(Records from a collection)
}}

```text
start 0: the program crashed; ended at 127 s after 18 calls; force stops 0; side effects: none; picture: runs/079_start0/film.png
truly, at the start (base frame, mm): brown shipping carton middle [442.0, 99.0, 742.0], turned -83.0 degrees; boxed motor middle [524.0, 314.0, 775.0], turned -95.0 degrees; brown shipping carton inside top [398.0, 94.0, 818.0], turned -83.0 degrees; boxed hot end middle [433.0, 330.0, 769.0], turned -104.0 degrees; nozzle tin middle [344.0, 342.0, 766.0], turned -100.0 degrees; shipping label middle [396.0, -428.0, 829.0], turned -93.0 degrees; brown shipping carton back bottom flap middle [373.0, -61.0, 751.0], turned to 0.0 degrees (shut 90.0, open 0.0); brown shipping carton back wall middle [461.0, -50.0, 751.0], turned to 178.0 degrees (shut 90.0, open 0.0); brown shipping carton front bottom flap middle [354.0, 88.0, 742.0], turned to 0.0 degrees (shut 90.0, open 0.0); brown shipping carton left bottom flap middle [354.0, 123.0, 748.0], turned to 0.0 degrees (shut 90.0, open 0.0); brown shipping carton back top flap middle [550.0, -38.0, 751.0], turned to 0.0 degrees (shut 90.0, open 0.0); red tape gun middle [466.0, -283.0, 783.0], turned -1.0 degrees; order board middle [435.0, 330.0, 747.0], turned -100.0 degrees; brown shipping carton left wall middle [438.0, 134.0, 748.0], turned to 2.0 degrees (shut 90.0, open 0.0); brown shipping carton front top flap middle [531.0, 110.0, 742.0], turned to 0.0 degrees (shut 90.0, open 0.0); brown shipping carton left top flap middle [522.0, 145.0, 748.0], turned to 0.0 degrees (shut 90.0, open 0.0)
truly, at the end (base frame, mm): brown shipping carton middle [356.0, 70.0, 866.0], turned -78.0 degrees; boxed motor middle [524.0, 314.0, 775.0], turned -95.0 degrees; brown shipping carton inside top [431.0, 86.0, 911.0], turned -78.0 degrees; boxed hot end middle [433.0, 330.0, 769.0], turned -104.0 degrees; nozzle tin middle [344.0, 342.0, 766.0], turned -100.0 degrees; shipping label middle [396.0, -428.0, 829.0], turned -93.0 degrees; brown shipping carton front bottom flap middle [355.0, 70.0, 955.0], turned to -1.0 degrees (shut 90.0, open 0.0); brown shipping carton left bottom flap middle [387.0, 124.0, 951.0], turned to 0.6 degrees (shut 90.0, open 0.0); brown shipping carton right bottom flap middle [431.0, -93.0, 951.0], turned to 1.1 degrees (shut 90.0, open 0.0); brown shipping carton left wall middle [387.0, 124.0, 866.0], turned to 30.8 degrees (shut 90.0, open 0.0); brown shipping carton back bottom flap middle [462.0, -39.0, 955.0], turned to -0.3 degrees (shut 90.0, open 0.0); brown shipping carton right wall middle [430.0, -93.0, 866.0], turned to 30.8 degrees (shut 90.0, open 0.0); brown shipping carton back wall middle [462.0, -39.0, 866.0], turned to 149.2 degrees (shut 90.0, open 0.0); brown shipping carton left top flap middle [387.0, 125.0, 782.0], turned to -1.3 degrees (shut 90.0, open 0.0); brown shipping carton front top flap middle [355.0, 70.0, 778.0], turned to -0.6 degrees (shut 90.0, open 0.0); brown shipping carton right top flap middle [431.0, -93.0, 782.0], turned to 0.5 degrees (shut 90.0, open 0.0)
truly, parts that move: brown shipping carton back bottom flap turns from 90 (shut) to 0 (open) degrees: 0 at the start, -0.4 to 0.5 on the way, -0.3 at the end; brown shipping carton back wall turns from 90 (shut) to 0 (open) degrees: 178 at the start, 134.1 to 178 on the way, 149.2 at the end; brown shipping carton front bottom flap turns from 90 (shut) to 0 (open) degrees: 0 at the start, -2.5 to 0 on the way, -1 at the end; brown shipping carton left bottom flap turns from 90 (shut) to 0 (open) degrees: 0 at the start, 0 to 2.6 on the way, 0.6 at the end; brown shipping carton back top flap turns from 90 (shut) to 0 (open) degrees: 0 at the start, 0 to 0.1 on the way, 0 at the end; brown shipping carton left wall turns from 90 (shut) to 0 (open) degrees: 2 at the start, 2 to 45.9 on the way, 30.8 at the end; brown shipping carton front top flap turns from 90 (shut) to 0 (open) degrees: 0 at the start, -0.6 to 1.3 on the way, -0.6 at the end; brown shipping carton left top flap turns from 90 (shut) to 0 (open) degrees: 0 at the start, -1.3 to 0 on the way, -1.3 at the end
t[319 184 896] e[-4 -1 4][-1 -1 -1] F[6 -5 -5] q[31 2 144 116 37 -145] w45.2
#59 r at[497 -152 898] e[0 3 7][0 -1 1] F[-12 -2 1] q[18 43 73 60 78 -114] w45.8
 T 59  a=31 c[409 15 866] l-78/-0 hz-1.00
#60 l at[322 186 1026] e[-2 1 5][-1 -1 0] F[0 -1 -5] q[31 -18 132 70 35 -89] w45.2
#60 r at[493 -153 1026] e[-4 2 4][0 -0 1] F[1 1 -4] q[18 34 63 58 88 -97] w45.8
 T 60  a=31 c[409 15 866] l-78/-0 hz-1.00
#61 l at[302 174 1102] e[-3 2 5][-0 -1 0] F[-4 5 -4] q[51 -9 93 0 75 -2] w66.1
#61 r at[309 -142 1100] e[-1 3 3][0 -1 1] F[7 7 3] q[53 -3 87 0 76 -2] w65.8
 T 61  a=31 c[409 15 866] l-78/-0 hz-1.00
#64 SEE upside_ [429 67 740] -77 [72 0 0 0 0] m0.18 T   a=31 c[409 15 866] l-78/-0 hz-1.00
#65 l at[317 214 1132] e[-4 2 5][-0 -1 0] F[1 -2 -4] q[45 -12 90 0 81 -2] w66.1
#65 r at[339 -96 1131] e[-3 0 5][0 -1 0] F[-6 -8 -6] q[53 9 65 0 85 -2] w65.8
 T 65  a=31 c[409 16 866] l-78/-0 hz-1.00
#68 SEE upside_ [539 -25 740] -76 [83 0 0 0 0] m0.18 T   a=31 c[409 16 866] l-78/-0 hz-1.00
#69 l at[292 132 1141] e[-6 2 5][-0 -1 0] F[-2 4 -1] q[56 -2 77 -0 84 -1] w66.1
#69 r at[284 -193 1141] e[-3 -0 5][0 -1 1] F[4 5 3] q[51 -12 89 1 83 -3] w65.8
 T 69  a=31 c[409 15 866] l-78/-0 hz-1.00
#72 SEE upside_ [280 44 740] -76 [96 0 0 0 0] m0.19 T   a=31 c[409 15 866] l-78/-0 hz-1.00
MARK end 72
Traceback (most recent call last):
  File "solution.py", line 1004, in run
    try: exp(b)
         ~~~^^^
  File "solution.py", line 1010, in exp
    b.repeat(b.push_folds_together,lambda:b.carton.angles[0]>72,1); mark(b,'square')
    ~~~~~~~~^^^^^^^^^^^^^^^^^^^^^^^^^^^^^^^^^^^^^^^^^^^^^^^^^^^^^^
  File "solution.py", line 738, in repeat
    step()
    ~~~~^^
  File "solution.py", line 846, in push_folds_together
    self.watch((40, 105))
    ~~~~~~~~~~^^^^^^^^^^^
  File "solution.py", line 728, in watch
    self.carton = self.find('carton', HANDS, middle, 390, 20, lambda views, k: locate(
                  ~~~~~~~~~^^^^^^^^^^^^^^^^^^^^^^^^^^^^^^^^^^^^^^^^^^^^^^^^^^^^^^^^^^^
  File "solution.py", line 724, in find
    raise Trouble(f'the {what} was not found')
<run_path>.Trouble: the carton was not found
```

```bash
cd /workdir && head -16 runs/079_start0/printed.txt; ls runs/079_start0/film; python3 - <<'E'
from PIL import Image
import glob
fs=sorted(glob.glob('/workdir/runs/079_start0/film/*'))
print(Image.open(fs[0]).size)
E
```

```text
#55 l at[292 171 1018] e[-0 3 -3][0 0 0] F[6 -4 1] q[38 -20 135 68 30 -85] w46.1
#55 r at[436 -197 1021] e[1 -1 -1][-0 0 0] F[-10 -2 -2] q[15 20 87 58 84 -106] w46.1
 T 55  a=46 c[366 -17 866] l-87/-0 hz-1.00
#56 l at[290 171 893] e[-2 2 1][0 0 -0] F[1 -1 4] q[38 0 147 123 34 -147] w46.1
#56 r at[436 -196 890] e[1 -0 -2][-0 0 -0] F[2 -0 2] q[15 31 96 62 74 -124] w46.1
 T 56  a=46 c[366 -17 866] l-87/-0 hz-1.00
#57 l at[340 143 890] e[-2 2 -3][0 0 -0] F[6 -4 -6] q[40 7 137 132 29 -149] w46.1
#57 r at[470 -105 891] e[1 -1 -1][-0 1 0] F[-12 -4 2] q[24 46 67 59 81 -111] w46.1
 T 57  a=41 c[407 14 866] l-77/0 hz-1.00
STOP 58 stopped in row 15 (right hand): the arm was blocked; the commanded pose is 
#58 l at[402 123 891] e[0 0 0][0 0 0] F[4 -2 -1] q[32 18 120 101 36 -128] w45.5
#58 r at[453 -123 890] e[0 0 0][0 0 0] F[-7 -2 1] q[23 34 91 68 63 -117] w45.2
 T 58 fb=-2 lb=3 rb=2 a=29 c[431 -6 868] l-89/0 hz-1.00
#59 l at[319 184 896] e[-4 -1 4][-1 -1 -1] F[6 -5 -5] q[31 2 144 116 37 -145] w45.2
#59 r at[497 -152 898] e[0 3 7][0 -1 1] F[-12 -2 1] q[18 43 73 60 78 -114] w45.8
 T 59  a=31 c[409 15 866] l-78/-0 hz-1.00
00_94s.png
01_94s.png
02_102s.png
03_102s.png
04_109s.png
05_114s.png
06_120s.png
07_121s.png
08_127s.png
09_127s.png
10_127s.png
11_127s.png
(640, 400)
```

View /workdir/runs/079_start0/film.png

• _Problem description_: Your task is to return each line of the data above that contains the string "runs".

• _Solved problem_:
start 0: the program crashed; ended at 127 s after 18 calls; force stops 0; side effects: none; picture: runs/079_start0/film.png
cd /workdir && head -16 runs/079_start0/printed.txt; ls runs/079_start0/film; python3 - <<'E'
fs=sorted(glob.glob('/workdir/runs/079_start0/film/*'))
View /workdir/runs/079_start0/film.png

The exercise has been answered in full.